The Astonishment of Sisoes

On July 6th we, at Holy Resurrection Monastery, along with the other Eastern Catholics, Roman Catholics and many Eastern Orthodox celebrate one of my favorite (as if you can have favorites) saints.  St. Sisoes the Great.  St. Sisoes was a monk who lived in the 4th-5th centuries that had withdrawn to the Egyptian desert.    God had given St. Sisoes the gift of wonderworking.

What is it that I like so much about St. Sisoes?

There are numerous sayings from and about St. Sisoes recorded in the ‘Sayings of the Desert Fathers.’  It is from these sayings that I began to love this saint.  Many of them are pure gems that are just as relevant today as they were in the 5th century.  (I plan on more having posts down the road on some of the sayings.)

In this post, I want to look at the most common icon of St. Sisoes.  The icon is named ‘The Astonishment of Sisoes.’

St. Sisoes is seen looking down upon a skeleton in the grave.

The skeleton is that of Alexander the Great!

In some icons, there is writing that explains the scene.  It explains that St. Sisoes’ heart is shedding tears at seeing Alexander, who was covered in glory while on earth, as a skeleton.

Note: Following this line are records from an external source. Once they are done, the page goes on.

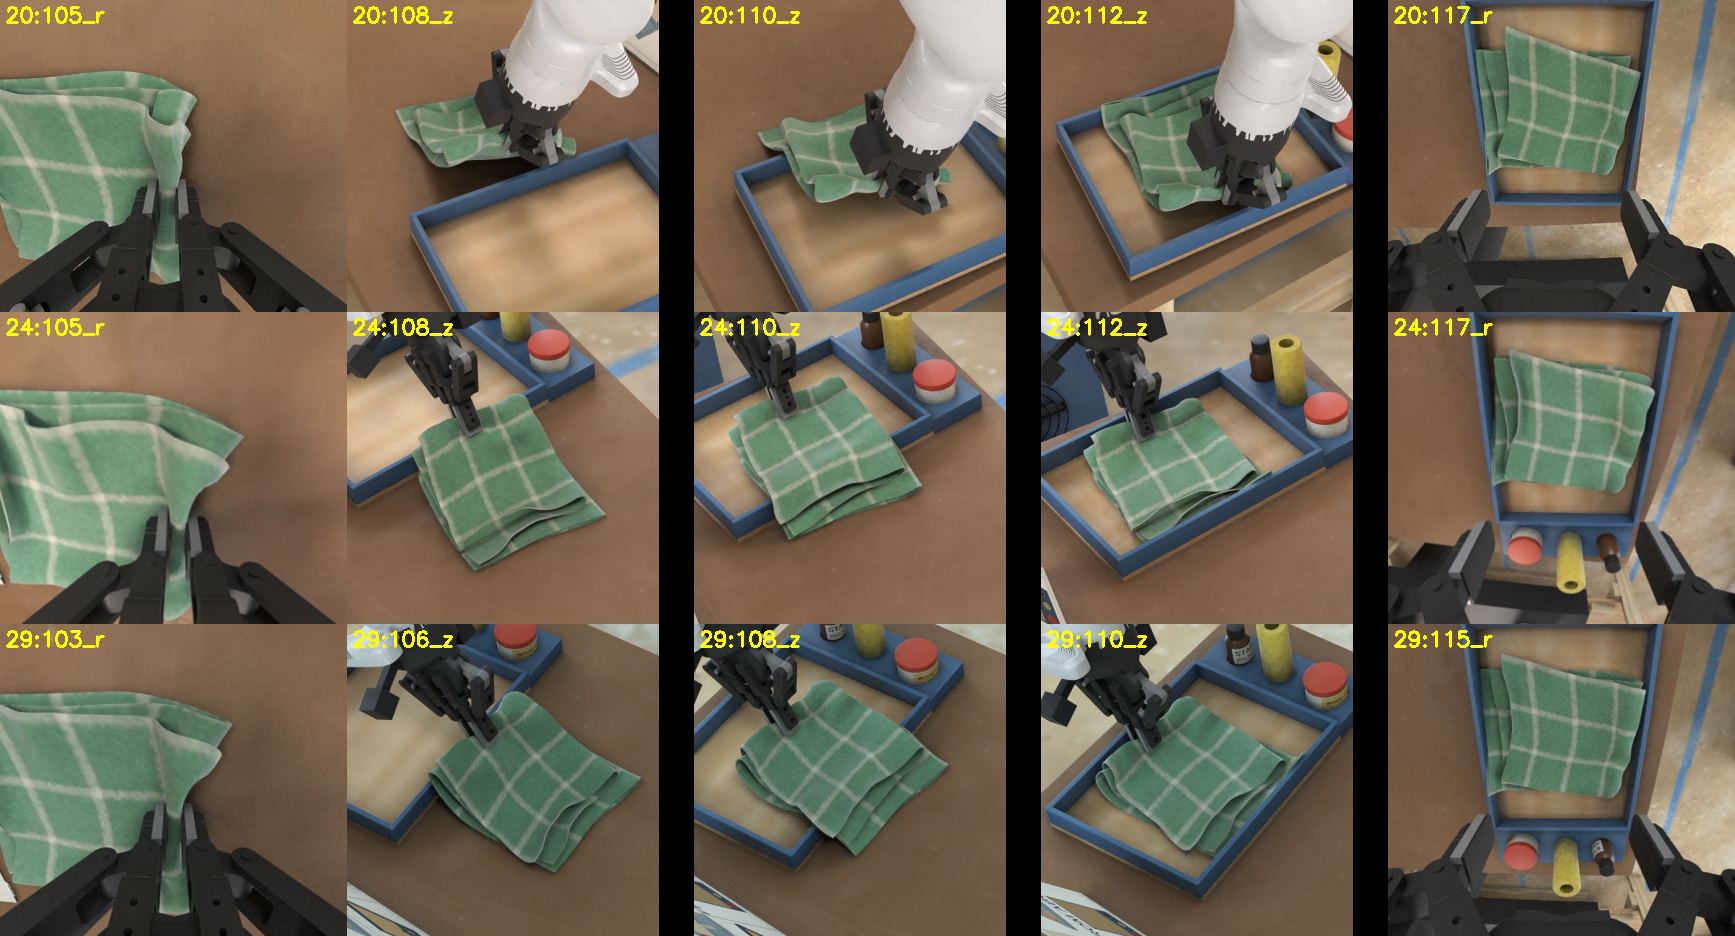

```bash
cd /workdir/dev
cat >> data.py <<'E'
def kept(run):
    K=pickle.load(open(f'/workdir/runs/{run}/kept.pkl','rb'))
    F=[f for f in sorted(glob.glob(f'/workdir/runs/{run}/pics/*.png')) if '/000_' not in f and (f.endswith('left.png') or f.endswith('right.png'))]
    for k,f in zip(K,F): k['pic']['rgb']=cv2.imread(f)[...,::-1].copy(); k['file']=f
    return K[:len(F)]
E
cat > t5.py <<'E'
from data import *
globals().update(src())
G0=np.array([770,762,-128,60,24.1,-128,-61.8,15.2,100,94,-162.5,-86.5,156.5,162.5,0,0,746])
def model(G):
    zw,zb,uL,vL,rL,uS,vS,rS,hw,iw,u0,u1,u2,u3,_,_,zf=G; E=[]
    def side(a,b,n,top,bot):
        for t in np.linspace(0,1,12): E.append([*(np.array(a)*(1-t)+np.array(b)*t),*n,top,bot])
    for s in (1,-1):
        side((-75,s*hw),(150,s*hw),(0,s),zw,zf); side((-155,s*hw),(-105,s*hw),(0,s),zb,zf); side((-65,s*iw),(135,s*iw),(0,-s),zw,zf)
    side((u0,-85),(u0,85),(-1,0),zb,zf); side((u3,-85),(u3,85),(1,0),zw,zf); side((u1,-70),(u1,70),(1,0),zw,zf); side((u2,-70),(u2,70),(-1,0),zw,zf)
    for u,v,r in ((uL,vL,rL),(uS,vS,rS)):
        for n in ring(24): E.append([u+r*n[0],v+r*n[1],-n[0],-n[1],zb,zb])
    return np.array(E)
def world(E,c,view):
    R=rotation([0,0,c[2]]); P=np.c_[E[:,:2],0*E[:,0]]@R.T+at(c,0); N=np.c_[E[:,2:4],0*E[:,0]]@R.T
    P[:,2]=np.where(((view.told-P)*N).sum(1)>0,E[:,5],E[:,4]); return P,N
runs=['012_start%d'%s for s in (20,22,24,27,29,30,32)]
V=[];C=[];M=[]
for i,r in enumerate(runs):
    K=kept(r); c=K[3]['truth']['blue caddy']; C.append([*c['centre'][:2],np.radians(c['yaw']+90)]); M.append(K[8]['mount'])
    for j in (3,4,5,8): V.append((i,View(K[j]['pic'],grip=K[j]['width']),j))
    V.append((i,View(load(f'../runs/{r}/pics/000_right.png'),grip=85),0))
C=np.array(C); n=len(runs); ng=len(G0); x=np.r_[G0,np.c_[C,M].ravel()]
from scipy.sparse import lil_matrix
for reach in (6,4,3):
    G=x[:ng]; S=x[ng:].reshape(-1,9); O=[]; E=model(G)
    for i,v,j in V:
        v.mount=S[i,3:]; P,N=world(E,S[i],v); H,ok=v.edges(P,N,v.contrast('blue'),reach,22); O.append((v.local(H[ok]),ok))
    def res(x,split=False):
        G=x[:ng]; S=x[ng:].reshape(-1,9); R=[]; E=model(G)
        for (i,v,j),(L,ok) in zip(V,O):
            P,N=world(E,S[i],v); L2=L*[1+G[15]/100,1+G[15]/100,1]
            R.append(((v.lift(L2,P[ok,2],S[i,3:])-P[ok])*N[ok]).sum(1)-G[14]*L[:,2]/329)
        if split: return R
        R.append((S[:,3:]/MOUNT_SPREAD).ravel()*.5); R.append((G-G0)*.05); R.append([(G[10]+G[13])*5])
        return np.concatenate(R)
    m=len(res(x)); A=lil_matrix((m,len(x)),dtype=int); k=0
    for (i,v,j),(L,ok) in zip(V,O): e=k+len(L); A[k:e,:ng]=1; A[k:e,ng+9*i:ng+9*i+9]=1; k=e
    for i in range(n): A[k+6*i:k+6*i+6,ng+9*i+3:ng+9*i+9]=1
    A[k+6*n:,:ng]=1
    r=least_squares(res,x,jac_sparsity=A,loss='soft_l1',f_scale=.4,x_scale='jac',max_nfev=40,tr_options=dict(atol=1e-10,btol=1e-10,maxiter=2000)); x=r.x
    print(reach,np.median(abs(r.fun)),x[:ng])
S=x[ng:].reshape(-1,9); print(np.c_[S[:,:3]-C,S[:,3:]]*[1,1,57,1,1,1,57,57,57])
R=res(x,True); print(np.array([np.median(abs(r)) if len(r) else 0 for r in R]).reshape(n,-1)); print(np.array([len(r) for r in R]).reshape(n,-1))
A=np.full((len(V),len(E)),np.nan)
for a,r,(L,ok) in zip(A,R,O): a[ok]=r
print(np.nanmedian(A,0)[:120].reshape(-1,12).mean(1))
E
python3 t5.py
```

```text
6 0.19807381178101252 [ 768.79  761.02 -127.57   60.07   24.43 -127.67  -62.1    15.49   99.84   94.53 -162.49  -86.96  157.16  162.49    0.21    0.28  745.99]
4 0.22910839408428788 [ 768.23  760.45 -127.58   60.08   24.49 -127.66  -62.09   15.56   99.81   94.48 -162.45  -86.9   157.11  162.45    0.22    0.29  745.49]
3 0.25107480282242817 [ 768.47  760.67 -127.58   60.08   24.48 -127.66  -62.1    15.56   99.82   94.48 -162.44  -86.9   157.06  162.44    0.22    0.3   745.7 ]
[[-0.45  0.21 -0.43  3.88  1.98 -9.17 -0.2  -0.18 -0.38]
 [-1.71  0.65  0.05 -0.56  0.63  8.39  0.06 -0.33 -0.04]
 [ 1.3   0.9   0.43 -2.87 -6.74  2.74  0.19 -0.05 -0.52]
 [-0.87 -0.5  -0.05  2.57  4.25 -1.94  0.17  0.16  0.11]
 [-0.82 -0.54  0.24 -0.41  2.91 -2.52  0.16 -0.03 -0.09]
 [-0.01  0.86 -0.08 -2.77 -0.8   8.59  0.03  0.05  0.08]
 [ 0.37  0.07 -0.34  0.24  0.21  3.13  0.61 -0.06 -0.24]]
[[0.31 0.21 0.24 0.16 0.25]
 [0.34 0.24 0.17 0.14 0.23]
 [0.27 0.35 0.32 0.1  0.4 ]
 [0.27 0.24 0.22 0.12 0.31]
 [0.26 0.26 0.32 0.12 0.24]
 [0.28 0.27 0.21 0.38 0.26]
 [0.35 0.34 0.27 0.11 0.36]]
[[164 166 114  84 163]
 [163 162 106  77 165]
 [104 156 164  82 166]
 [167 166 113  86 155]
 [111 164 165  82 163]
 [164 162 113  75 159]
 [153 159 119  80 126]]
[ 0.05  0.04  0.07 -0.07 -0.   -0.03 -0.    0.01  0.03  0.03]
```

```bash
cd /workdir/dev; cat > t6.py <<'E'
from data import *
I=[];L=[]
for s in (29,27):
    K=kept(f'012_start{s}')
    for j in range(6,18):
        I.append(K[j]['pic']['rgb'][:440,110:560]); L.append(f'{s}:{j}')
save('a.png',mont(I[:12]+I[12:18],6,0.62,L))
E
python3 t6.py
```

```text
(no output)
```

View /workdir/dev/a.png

The glorious Alexander the Great is reduced to skeletal remains.  This is the common lot that will befall all of us.  Given time, our bodies will rot and will be reduced to a skeleton.  They will, however, be resurrected and once again we will be human, body and soul.  Seeing the skeleton of Alexander the Great reminds us of our mortality.

It is interesting to note that St. Sisoes is referred to as ‘the Great.’  We have one who is known as ‘the Great.’, pictured in the flesh, while another known as ‘the Great’ is a skeleton.

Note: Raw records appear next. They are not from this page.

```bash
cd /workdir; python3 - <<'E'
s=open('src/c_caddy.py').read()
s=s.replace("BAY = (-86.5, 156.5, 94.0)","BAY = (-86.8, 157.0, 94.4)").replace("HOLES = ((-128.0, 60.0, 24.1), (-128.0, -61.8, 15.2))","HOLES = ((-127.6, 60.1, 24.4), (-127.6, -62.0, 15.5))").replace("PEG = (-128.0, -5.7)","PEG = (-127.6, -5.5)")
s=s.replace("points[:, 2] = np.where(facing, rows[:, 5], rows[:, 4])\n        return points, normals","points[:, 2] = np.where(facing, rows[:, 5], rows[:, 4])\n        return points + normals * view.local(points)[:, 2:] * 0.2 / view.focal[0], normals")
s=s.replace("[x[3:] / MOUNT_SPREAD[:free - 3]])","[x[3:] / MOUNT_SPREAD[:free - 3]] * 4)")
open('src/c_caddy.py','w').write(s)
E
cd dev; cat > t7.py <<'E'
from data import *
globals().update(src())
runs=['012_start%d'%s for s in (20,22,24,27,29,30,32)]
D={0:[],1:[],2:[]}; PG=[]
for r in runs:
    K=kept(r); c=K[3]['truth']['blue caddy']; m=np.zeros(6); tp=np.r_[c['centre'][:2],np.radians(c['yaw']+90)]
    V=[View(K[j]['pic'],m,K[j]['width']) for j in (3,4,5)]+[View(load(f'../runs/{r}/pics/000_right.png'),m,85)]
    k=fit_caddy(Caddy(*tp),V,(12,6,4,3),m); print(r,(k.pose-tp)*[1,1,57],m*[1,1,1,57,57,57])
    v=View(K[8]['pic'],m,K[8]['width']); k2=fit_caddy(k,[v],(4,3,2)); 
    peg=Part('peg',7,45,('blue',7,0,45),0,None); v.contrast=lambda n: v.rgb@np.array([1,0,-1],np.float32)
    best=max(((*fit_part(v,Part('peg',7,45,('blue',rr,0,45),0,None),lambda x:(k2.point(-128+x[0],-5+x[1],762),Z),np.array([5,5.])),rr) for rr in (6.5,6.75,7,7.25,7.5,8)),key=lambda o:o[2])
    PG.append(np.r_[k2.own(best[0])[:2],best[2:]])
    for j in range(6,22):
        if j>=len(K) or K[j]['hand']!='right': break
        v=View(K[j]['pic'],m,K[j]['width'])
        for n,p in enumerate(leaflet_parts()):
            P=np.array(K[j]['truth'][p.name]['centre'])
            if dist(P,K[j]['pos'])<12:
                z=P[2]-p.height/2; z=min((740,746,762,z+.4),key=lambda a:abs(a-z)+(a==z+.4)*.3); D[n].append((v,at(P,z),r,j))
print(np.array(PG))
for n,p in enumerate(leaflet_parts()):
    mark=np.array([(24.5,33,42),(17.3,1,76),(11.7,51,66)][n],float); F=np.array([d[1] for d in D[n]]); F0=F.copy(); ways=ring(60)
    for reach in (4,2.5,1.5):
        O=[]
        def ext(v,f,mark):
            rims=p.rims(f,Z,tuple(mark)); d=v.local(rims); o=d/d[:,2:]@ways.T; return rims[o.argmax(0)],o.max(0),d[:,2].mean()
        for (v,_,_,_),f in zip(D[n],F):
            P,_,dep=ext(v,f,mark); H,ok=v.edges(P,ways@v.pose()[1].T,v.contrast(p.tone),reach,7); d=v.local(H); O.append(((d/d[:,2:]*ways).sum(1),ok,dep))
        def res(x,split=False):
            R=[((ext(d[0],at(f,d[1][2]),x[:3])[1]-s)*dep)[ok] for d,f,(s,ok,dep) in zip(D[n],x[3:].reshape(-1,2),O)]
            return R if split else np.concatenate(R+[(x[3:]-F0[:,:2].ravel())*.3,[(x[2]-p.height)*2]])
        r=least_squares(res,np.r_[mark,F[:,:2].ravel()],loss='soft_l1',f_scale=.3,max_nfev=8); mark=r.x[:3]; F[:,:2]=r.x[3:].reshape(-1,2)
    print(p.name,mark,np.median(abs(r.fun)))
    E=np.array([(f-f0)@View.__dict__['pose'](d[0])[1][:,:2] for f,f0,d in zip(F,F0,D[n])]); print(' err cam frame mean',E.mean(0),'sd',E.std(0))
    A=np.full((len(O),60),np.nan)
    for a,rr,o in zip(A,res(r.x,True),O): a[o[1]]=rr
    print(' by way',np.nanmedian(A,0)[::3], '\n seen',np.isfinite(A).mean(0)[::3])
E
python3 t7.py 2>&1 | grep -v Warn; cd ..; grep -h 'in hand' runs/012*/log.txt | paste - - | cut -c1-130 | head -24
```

Is there something significant there?

I think so!

The riches which Alexander the Great piled up while alive are the riches which are of the world.  The wealth and the power cannot be taken into the life to come.  St. Sisoes the Great, however, stored up his wealth in prayers, virtuous living, and love for God.  These treasures accompany us into the life to come.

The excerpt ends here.